Yves Doaré, Lithographie
Lithographie signée en bas à droite,
Yves Doaré, né en 1943 à La Roche-Bernard, est un artiste français dont l’œuvre gravite autour de la gravure et de la peinture. Il a débuté sa formation artistique en suivant les cours du soir de l’atelier de Jean Delpech entre 1969 et 1970, puis a été pensionnaire à la Casa de Velázquez à Madrid de 1976 à 1978
Installé en Bretagne depuis 1978, Doaré a d’abord pratiqué la gravure sur cuivre jusqu’en 1990, avant de se tourner vers la gravure sur bois, puis vers la peinture au début des années 2000 . Son style se caractérise par une figuration libre et expressive, explorant des formes déformées et des compositions entre grotesque et tragi-comique .

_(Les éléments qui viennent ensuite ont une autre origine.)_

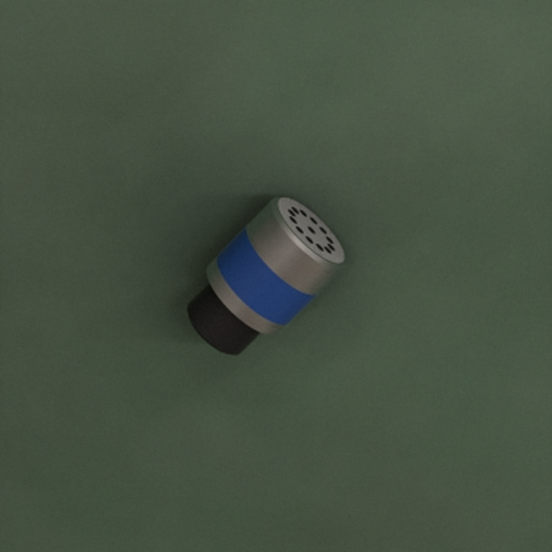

Doaré a participé à de nombreuses expositions, tant en France qu’à l’étranger, notamment à Rome, Genève, New York et Madrid . Ses œuvres sont présentes dans plusieurs collections publiques, dont celle du musée des Beaux-Arts de Quimper, qui a reçu en donation un ensemble de 102 œuvres entre 2006 et 2013 .
Son style est profondément figuré, mais distordu, expressif, parfois même grotesque. Il refuse toute forme d’académisme : ses œuvres montrent des figures humaines modelées avec une exagération des traits, flirtant avec le tragique autant qu’avec le comique. On sent dans son travail une obsession pour l’imperfection du vivant, pour l’ambiguïté des émotions humaines, un peu dans la veine de certains peintres expressionnistes du XXe siècle, mais sans jamais vraiment les imiter.

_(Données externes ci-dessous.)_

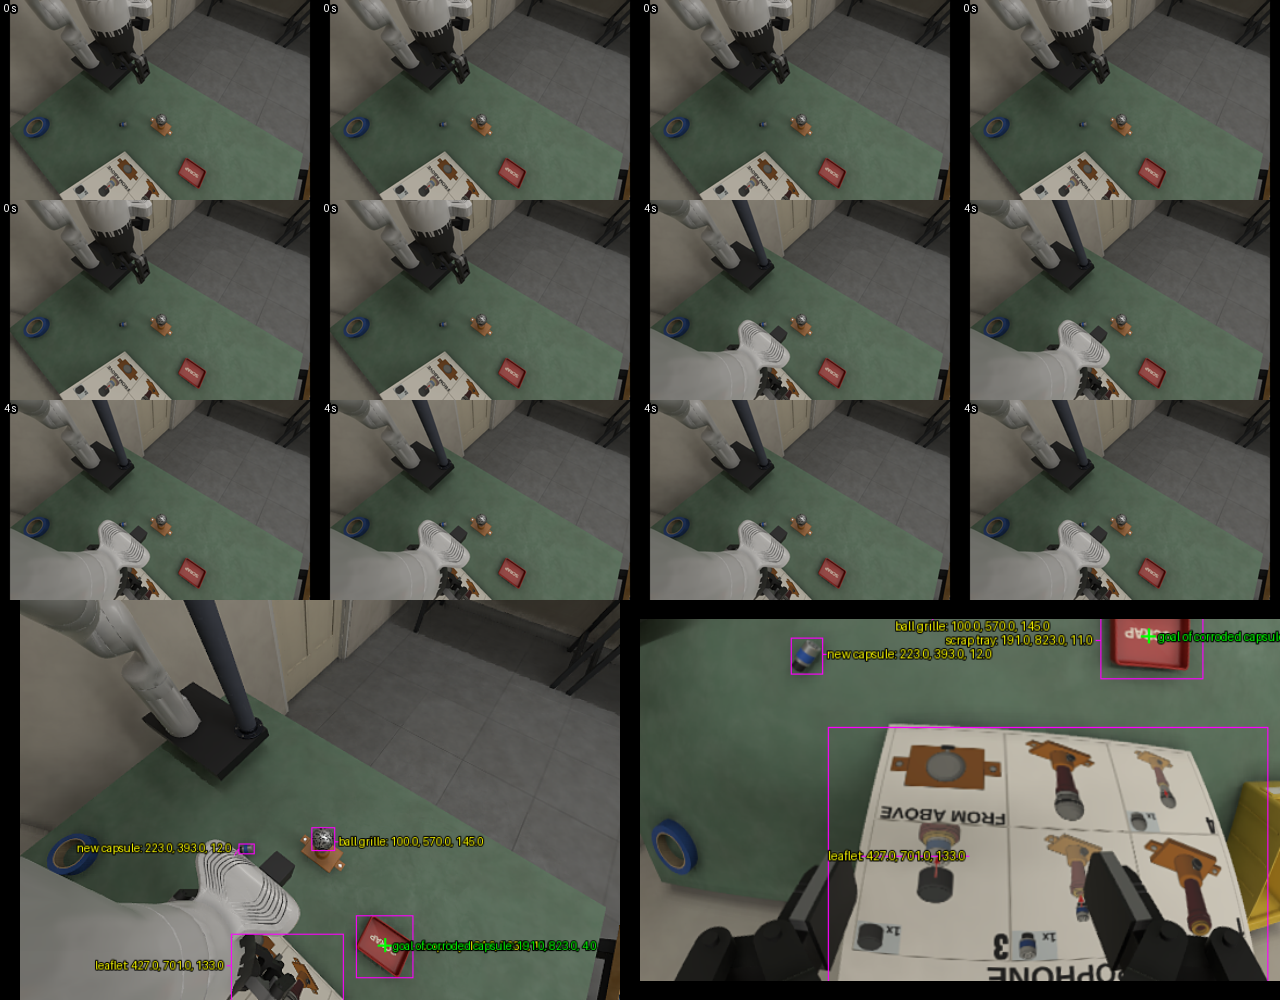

En gravure comme en peinture, il a d’abord usé de cuivre, puis de bois, passant ensuite à l’huile sur toile. Son trait est précis mais libre, tendu entre discipline technique (héritée de son passage par l’atelier de Jean Delpech) et déformation expressive.
Il y a chez Doaré une recherche constante d’énergie brute, comme s’il voulait gratter le vernis de la belle forme pour laisser affleurer quelque chose de plus terrien, de plus instinctif. Ses paysages sont souvent peuplés d’êtres à la frontière de l’humain et du monstrueux, avec un humour noir qui rappelle un peu Goya, ou les gravures plus modernes d’Ernst Barlach.